Cuzuioc could at times sense the ambivalence that Dr Spittler felt in coming to a judgement, despite his always recognising the due legal processes. “The law says that we are allowed to decide our end. So he was respecting the law, respecting the wish of each person, although deep down he was, of course, believing that human beings have an instinct of preserving their own lives,” the director stresses. 

“We have this idea of being German, you know,” Cuzuioc further observes. “It’s like ‘keeping the word, doing things correctly, the law is like this and we follow the law’…but I wanted to show that although he is very straight, there is still ambivalence within him, which means that over the last 30 years, he has been coping with the ideology of ethics, with medicines, with everything. He’s not someone that only sees things in black and white.”

What is contentious and, for Cuzuioc, in need of correction, is how it is possible that two very distinct duties – the assessment of mental suitability to decide on dying, and subsequent assistance during the process of death – can be undertaken by one person. 

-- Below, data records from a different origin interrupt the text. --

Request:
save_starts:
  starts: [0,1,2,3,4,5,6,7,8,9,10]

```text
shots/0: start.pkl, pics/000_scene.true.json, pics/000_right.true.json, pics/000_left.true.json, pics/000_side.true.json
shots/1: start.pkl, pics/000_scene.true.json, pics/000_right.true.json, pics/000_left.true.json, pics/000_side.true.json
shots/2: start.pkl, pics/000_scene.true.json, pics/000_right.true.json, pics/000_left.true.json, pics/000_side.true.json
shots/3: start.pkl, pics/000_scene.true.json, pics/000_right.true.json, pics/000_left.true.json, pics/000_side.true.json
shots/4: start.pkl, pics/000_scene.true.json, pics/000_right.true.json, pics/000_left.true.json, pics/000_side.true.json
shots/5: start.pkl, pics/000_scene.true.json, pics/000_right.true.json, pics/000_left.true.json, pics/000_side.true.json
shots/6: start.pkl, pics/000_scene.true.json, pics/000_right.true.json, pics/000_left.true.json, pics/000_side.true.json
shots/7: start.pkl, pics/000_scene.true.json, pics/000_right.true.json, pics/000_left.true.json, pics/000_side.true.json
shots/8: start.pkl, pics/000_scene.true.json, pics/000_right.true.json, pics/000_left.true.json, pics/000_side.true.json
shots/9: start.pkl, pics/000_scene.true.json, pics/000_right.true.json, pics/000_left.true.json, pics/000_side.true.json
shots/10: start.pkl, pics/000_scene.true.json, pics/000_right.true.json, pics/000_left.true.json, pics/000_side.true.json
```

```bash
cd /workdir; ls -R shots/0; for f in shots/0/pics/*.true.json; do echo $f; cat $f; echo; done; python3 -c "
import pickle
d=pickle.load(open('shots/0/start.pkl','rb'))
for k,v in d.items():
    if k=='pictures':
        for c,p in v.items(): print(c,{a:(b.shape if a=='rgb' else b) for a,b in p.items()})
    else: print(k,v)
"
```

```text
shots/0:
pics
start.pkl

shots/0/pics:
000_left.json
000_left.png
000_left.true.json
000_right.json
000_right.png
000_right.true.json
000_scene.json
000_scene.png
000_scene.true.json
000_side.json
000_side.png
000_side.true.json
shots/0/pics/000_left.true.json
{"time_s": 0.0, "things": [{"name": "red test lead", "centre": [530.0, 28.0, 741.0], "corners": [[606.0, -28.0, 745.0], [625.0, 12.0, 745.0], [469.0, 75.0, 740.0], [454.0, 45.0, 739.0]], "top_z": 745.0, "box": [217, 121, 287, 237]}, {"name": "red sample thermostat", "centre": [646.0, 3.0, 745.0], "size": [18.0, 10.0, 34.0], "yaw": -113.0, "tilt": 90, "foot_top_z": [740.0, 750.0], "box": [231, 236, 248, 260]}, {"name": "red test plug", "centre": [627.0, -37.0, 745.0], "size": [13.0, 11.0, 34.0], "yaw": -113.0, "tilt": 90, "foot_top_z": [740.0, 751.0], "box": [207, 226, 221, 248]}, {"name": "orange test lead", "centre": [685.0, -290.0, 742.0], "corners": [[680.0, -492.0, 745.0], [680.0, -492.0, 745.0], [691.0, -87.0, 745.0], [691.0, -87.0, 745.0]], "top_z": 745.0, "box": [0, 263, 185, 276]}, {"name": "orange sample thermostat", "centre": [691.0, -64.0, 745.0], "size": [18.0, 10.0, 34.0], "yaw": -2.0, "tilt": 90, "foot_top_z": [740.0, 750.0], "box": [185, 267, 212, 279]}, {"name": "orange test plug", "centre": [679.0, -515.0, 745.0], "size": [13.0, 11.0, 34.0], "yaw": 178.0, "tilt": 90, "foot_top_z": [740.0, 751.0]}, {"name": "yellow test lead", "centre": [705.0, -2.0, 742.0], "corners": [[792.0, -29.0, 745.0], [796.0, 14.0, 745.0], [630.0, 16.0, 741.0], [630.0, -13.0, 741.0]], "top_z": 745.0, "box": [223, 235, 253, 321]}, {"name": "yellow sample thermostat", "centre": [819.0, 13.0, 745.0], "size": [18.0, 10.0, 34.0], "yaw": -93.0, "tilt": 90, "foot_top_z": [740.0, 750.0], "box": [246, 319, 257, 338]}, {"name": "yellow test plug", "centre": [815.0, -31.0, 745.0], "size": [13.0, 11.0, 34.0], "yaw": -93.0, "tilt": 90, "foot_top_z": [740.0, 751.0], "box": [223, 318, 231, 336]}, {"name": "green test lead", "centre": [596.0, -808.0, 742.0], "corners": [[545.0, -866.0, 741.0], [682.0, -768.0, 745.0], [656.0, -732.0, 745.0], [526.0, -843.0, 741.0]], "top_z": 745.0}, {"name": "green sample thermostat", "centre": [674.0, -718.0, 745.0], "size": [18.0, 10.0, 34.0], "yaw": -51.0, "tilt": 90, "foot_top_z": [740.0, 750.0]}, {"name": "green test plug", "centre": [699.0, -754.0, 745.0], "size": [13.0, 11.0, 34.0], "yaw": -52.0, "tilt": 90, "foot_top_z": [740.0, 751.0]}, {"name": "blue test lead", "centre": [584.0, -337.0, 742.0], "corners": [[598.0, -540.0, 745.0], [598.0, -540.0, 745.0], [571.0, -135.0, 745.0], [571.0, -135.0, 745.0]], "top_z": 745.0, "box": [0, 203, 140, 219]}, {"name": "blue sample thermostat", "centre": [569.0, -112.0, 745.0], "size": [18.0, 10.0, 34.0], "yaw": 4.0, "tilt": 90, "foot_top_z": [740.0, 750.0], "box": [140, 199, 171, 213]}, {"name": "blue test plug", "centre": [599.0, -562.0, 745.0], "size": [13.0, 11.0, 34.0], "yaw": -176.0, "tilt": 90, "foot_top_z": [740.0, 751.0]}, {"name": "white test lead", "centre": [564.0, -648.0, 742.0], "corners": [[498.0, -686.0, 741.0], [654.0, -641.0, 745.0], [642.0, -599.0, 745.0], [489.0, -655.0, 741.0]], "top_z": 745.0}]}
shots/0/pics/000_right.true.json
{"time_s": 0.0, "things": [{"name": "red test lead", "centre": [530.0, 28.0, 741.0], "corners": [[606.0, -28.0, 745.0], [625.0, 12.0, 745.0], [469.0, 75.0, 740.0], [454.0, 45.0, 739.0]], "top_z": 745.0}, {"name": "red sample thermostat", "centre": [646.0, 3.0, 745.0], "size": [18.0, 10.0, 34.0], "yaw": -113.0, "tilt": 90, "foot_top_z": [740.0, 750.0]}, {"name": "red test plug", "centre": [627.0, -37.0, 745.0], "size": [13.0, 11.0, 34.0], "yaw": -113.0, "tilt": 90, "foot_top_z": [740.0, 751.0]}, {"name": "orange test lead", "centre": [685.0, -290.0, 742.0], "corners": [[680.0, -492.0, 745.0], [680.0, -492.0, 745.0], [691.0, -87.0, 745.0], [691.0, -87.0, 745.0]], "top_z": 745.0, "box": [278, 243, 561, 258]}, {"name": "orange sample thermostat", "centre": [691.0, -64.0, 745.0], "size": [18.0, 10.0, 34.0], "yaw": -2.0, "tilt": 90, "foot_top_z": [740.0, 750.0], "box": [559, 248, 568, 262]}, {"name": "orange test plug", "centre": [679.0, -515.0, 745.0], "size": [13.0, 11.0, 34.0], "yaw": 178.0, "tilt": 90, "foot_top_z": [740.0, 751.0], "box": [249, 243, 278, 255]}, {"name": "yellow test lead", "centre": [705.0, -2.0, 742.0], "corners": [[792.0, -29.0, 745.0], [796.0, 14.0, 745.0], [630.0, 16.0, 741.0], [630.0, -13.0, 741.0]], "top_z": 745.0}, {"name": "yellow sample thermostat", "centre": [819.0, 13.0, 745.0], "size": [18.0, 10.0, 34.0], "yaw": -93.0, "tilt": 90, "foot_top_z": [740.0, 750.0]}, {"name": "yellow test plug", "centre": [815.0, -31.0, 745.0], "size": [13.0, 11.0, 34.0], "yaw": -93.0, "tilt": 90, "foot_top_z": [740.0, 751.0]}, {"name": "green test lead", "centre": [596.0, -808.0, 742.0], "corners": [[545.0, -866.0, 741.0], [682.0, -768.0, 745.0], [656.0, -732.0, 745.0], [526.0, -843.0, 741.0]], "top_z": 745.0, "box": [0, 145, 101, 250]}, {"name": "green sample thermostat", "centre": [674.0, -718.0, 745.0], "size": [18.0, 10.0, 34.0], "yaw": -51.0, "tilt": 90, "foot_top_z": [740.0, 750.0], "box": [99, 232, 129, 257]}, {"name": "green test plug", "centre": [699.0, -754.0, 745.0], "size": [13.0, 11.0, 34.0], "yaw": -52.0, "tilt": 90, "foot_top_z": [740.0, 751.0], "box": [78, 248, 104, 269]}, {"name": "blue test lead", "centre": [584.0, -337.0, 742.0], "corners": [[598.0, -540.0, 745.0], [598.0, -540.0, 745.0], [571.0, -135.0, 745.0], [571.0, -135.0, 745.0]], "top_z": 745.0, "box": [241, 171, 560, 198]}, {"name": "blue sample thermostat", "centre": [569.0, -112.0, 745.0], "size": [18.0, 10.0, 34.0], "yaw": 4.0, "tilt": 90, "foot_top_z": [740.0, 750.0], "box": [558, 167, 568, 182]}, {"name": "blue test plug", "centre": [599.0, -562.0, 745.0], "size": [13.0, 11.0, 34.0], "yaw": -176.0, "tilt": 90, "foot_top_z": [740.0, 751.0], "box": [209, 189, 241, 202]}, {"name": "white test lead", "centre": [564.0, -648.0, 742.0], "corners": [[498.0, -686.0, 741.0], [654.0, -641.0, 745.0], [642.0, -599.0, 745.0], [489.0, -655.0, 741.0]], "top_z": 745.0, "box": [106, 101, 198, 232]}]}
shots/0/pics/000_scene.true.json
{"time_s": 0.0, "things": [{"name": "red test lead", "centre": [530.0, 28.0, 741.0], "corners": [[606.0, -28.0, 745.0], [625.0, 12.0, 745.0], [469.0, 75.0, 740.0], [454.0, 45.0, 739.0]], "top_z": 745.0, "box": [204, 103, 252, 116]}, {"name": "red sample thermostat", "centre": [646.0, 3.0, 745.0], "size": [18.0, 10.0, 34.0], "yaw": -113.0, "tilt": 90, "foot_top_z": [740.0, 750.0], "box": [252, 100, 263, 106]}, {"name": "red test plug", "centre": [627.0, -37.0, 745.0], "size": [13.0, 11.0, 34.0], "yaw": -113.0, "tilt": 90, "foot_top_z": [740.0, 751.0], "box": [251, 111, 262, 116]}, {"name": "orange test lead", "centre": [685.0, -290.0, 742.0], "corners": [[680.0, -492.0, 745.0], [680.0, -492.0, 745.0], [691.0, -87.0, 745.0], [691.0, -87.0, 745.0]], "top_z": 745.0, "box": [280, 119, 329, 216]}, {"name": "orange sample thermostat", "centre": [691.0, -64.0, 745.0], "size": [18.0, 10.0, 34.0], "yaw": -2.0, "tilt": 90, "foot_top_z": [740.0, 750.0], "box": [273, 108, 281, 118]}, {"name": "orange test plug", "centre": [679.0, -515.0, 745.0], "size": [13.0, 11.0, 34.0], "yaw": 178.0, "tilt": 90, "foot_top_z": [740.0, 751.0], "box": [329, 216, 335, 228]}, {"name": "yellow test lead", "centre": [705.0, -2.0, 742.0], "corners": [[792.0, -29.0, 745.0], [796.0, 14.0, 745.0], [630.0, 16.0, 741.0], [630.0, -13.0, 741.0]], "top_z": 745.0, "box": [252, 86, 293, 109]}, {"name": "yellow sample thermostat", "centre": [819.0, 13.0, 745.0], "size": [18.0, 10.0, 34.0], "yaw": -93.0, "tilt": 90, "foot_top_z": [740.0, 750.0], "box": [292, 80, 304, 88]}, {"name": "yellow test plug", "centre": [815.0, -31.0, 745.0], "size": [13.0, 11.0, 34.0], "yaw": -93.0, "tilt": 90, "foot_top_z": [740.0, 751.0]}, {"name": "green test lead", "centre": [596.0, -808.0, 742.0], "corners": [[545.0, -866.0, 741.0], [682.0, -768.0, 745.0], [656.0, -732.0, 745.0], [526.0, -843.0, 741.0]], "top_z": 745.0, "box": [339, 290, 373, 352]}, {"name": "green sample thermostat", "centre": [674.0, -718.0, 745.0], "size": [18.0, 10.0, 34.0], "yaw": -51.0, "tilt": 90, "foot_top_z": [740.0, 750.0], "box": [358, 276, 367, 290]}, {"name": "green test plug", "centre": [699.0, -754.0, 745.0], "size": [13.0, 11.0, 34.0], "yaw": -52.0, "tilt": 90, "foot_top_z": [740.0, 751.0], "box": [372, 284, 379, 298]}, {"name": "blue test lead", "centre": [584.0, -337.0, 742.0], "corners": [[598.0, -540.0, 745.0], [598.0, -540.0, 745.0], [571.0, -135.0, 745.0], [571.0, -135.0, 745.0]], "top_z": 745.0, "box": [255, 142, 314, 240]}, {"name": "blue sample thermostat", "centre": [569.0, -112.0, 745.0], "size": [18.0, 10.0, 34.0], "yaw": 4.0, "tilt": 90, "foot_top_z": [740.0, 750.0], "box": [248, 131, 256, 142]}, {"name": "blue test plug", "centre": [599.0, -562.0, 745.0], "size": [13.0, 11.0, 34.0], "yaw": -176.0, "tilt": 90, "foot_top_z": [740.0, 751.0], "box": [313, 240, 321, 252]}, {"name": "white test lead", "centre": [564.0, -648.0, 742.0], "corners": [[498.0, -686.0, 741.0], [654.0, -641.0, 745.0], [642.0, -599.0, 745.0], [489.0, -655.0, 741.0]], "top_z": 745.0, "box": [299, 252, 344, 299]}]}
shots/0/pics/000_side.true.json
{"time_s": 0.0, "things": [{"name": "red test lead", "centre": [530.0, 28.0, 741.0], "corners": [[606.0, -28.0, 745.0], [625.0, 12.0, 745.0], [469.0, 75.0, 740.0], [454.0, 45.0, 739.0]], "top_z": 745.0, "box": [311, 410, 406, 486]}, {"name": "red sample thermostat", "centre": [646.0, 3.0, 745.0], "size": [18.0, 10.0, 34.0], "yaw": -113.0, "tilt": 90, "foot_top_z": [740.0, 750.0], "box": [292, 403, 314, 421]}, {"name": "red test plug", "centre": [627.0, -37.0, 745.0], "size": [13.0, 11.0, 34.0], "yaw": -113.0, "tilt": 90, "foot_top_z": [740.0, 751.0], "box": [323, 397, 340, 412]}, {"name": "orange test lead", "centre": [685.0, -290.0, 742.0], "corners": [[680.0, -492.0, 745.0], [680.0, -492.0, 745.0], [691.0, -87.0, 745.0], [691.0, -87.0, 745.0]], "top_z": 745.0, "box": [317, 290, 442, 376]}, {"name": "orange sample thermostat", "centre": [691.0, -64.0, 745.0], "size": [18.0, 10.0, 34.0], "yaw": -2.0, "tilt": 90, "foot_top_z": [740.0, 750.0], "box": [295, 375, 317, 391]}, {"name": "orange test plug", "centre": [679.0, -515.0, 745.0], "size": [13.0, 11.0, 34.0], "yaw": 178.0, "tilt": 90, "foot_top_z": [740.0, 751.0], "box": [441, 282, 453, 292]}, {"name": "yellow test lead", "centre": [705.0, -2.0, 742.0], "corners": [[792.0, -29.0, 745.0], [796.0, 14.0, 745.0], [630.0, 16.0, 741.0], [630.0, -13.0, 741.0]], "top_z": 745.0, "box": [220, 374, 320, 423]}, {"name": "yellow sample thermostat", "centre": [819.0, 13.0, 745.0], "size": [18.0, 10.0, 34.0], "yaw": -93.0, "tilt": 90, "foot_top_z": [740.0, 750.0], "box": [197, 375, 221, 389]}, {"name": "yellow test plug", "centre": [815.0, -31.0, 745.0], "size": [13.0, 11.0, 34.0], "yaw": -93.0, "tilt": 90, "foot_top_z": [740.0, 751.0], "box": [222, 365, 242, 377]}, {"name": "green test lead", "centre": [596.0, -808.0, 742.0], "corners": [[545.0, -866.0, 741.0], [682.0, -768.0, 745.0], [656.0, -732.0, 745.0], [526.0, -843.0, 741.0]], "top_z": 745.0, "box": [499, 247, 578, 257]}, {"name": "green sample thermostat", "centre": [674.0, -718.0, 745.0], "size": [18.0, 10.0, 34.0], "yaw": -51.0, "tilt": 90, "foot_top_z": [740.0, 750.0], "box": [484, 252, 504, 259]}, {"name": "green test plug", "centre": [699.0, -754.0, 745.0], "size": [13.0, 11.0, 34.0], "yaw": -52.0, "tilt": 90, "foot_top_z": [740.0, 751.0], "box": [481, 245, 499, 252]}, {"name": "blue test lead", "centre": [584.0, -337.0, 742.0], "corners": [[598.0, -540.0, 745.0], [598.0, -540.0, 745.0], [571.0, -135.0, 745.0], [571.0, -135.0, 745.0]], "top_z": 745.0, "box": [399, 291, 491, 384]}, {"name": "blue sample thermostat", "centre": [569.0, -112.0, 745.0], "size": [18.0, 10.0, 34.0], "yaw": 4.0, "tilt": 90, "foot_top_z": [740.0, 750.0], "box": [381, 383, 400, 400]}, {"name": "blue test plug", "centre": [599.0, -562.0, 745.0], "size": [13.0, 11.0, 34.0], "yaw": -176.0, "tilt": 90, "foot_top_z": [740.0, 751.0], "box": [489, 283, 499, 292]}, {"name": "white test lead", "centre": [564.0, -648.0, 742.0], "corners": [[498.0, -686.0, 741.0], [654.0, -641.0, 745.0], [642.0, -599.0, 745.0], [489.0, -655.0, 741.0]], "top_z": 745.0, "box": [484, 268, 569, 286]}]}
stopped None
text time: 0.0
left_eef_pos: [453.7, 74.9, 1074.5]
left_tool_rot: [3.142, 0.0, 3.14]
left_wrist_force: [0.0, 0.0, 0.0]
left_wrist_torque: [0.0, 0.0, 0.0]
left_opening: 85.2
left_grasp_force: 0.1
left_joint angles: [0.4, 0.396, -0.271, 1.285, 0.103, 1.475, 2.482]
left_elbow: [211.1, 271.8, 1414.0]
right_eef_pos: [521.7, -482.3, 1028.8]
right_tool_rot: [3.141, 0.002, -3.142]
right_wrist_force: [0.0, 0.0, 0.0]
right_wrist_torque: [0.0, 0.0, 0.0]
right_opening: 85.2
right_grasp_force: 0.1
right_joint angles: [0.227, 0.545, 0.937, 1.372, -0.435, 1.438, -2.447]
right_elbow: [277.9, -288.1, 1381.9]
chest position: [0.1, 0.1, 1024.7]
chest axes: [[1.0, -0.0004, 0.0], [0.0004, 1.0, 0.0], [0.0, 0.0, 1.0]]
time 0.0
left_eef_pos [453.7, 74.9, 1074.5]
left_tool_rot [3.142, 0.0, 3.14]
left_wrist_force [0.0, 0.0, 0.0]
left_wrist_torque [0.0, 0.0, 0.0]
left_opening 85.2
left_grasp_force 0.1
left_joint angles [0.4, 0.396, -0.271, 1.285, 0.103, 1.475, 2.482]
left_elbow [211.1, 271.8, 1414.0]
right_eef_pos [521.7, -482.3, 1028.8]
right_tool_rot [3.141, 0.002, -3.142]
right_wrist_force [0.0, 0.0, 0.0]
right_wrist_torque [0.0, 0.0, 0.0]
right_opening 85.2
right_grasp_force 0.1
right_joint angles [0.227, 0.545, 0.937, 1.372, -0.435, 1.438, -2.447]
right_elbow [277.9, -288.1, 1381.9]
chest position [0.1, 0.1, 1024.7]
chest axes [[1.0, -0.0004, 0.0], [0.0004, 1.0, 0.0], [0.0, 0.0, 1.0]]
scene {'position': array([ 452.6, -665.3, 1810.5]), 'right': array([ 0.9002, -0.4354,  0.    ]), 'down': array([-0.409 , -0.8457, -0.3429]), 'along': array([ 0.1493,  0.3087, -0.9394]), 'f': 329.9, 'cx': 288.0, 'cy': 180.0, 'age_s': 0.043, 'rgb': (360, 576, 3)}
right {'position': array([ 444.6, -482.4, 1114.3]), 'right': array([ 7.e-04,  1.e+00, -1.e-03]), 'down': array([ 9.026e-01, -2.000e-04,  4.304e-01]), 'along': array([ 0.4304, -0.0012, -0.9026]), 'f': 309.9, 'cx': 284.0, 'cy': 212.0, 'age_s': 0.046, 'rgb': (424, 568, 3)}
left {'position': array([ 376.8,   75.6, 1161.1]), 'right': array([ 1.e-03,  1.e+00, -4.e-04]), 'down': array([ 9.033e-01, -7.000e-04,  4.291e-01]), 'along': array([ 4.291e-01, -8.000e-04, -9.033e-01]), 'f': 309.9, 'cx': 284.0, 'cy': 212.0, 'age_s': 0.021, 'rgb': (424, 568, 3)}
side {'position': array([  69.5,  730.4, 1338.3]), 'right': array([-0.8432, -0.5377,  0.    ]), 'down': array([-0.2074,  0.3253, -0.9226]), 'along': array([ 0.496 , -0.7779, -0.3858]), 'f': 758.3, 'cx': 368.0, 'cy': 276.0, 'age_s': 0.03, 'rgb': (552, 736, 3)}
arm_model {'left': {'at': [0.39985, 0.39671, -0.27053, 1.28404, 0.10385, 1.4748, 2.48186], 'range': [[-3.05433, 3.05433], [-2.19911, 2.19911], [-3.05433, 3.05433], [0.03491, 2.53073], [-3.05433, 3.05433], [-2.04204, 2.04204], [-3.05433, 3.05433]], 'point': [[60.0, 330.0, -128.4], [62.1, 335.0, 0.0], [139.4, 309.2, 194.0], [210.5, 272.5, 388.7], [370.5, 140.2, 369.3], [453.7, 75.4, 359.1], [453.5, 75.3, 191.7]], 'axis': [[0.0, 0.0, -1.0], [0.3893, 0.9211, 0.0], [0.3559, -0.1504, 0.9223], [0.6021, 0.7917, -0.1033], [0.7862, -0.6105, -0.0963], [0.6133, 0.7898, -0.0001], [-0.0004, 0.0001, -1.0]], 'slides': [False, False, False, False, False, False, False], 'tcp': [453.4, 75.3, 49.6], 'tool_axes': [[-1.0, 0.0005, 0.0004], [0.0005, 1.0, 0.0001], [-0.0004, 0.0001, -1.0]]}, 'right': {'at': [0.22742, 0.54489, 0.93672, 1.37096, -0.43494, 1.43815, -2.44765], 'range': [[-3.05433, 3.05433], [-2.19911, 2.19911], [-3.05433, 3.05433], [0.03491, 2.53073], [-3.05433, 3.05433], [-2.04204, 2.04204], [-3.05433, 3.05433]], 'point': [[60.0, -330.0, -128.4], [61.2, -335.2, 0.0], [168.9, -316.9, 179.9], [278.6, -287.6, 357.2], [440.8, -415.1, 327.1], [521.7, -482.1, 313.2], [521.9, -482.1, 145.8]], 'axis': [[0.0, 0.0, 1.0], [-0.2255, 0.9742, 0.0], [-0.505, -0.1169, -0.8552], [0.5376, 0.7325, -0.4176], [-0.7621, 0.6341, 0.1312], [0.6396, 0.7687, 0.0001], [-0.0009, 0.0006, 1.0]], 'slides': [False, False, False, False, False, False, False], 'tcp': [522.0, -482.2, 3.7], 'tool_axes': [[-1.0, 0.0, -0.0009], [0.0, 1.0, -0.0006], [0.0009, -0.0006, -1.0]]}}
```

“Yes, you’re very right. This is something very ambiguous for me, too. But there is some explanation for it,” Cuzuioc reasons. “He’s a neuropsychiatrist who is also a doctor, so he has two jobs. That’s why he’s unique.”

“The bond between him and those people is so strong and based on so much trust that they wanted him to assist,” he continues. “They didn’t want someone from outside to come in and to assist like a stranger. It’s a passive assistance, not active, but it is still a bit of a controversy, and in keeping objectivity I think the law should stipulate those things better in Germany.”

In the film we learn that 87% of Germans support assisted dying. “Many people were present while a relative or someone they know, like a friend, was already assisted. And they saw that they were going so peacefully that they said, ‘when my moment comes, I want to receive that [assistance] too,’” says Cuzuioc.

“My purpose at the beginning was to explore a domain that was for me unknown. Now I know more, and I’m convinced that this right of getting assisted is something every person should have. It’s not the state – or the law – that should forbid you that,” he signs off.